В письме от августа 1880 года мы читаем:
«…Я, — писал Чайковский, — просто недоумеваю ввиду настоящего фазиса Вашего развития… Я твердо верил, что в Вас есть самобытное творческое дарование; теперь оно куда-то от меня скрылось; я перестал понимать Вас. Тогда Вы, подобно всем юношам, талант которых не созрел, оригинальничали… Теперь в Ваших скучных произведениях я вижу превосходного ученого музыканта, но в этом океане имитаций, канонов и всяких фокусов нет ни искры живого вдохновения…»
«С сожалением вижу, — отмечал Петр Ильич, — что Вас заедает рефлексия…»
Но, написав эти строки, Чайковский, по-видимому, задумался. Потом продолжал совсем в ином ключе:
«…В самом деле, к чему все это я Вам пишу и как бы пытаюсь поселить в Вас сомнение в себе и колебания относительно избранного Вами пути? Между тем в глубине души я ни минуты никогда не сомневался, что Вы, наверное, так или иначе, будете крупной личностью в сфере русской музыки. Почем я знаю? Может быть, для достижения цели своей Вам нужно делать именно то, что Вы теперь делаете. Из того, что в данную минуту я не понимаю Вас, быть может, следует… что я лишен проницательности…»
Понемногу он начал уклоняться от продолжения дискуссии.
Лишь несколько лет спустя прозвучал как бы ее завершающий аккорд.
Весной 1884 года по поводу первого исполнения кантаты Танеева «Иоанн Дамаскин» молодой композитор писал учителю, пытаясь подвести итоги давнишнему спору с позиций полушутливого торжества.
«…В этой кантате, — писал он, — применены всевозможные хитросплетения контрапункта, которые я изучал с большим рвением, за что от Вас получал множество упреков… Эта кантата понравилась публике… Я могу возвратиться к тому, что я говорил несколько лет назад и что теперь могу подтвердить не словами только, но и отчасти своей кантатой, а именно: что контрапунктический способ писания не делает музыку скучною и сухою… что контрапунктические «хитрости» перестают быть таковыми, как только ими вполне овладеешь, и могут служить для целей вполне художественных… Высказав вышеупомянутые соображения, я считаю по вопросу о контрапункте себя победителем, а Вас побежденным».
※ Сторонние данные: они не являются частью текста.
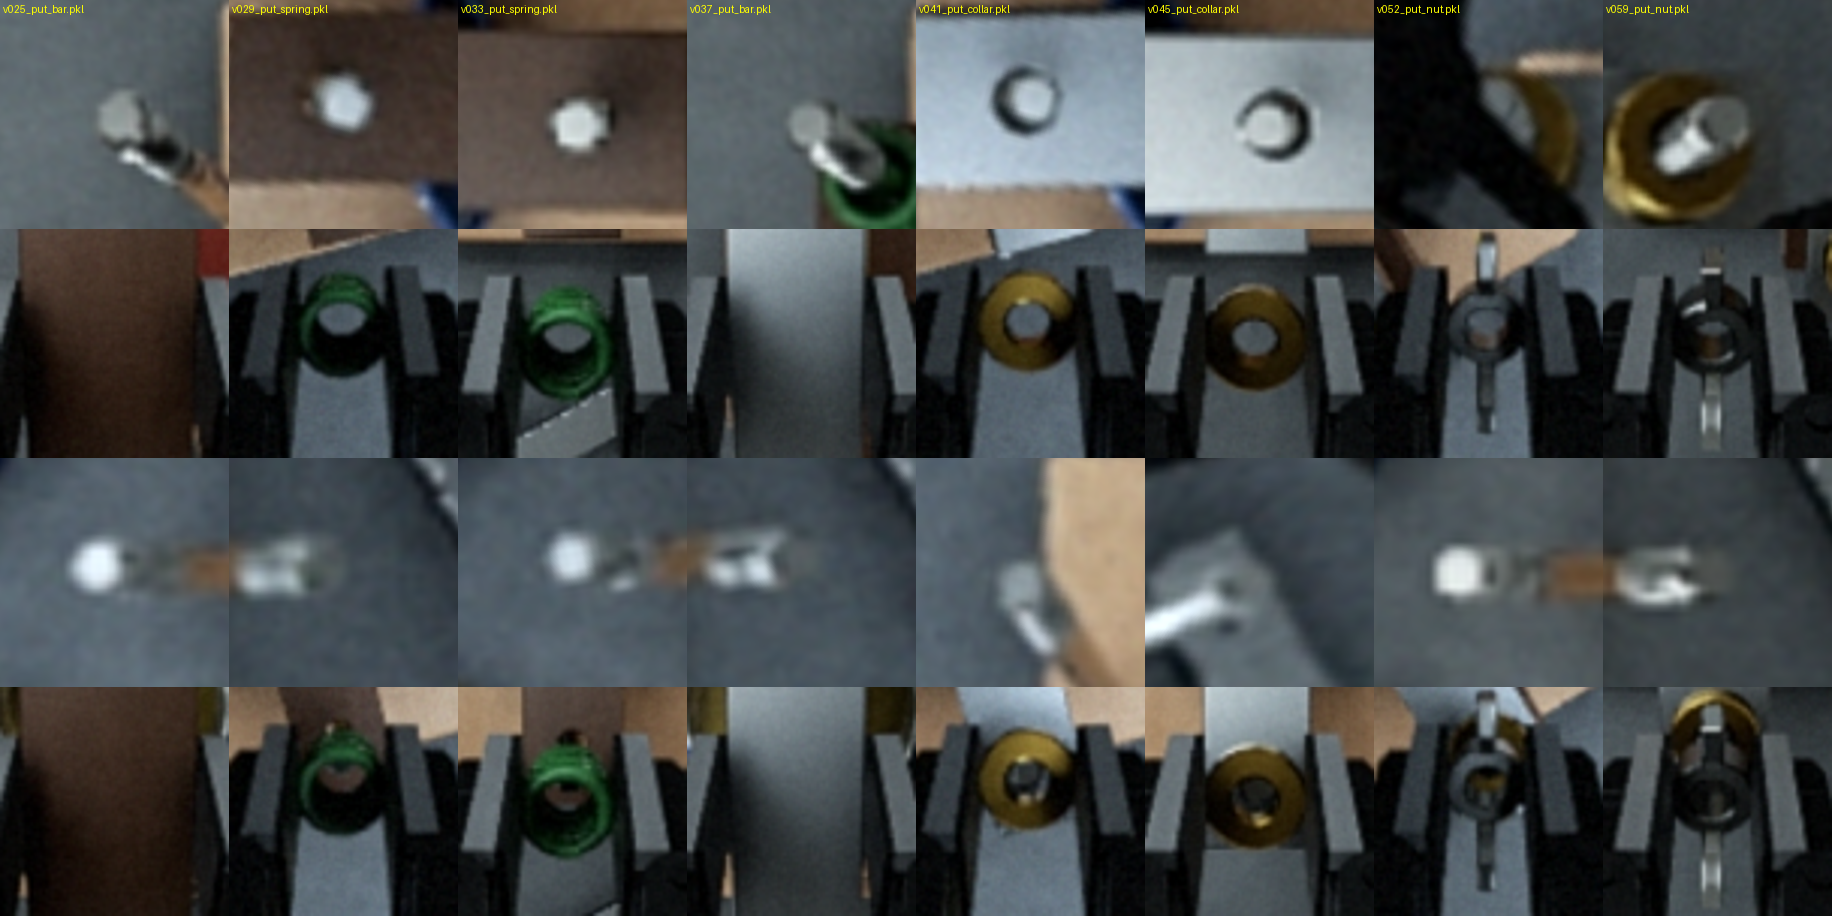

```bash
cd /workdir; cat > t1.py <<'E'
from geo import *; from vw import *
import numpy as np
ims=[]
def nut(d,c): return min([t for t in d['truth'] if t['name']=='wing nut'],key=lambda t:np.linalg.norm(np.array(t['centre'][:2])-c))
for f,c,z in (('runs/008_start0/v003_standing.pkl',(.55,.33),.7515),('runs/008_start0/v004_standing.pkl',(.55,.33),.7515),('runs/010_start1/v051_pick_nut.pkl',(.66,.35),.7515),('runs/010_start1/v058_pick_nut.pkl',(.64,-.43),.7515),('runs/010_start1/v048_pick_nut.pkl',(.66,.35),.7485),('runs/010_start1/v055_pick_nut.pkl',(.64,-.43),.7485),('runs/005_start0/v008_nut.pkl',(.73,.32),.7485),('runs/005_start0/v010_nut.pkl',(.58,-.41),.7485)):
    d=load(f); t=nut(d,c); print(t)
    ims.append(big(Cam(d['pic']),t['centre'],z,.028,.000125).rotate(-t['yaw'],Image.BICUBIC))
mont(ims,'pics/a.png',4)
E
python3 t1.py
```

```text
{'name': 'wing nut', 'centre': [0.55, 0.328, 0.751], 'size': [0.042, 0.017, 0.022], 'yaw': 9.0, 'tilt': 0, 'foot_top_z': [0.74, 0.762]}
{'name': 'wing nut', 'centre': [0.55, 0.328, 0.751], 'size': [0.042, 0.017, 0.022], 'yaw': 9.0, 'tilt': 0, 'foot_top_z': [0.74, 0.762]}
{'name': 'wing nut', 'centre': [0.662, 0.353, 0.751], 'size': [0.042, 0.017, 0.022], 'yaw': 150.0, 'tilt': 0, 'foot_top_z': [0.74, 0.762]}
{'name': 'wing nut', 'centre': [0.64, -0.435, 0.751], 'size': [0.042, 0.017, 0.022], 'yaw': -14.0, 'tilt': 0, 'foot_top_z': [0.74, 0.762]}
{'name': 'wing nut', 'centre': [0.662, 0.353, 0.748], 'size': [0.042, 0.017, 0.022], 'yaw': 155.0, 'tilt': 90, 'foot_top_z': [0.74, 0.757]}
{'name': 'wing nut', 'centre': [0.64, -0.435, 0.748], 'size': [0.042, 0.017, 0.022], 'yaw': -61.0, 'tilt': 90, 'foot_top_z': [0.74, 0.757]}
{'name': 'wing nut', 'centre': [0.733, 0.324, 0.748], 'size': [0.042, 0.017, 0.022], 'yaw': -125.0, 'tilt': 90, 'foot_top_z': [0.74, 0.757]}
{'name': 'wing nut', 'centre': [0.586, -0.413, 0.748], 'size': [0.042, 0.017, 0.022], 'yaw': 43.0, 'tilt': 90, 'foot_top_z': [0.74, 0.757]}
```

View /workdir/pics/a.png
«Милый Сергей Иванович! — отвечал Чайковский. — Вы с такой горячностью стараетесь доказать мне, что я побежден, как будто предполагаете во мне ехидное желание оспаривать Ваше торжество. Тем лучше, что я побежден!.. Да, впрочем, я никогда не старался разубедить Вас в Вашей вере в силу сухой материи. Я лишь сомневался и боялся за Вас, но, уж конечно, никто более меня не будет радоваться, если эти мои страхи окажутся вздорными. Во всяком случае, мне, в глубине души, всегда нравилось, что Вы не идете по утоптанной тропинке современной пошлости, а ищете новых путей. Только я сомневался, чтобы в контрапунктах на русские песни, которым Вы посвятили чуть не несколько лет, и в чрезмерной приверженности к фокусам во вкусе нидерландской музыки Вы нашли искомое. Теперь для меня одно несомненно: это то, что Вы написали превосходную кантату. Оттого ли она так хороша, что контрапункт и фокусы Вас согрели и вдохновили, или, что, наоборот, Вы вложили теплое чувство в сухие и мертвенные формы, этого я еще не знаю… Знаю только, что у Вас большой талант, много ума, океан ненависти ко всему условному, пошлому, дешево дающемуся и что в результате этого рано или поздно должны получиться богатые плоды…»
Спор был окончен. Но молодой композитор и сам уже понимал, что поиски русского контрапункта завели его в тупик. Он не возобновлял более своих попыток.
Что же касается творческих принципов, то и учитель и ученик здесь остались верны себе.
— Пишу как бог на душу положит! — любил говорить Петр Ильич.
— Сочиняю как велит мне разум и совесть, — твердил Танеев.
И то и другое не следует принимать буквально и прямолинейно.
Творения Чайковского возникали не стихийно, но были плодом долгих и подчас мучительных раздумий.
Суть дела в том, что сила дарования у Чайковского была во много раз больше, чем у Танеева, натура художника — более экспансивная, бурная, кипучая.
У Сергея Ивановича самый склад мышления был иной. Недаром Чайковский сказал о нем: «Не только художник, но и мудрец». Постоянное общение с братом Владимиром и его друзьями толкало Танеева на путь проверки разумом того, что возникает импульсивно.
Модест Ильич Чайковский, младший брат и главный «душеприказчик» композитора, в предисловии к первому изданию переписки Танеева с Петром Ильичом заметил, что в их полемике нашел свое выражение все тот же вековечный спор разума и чувства — «Сальери» и «Моцарта».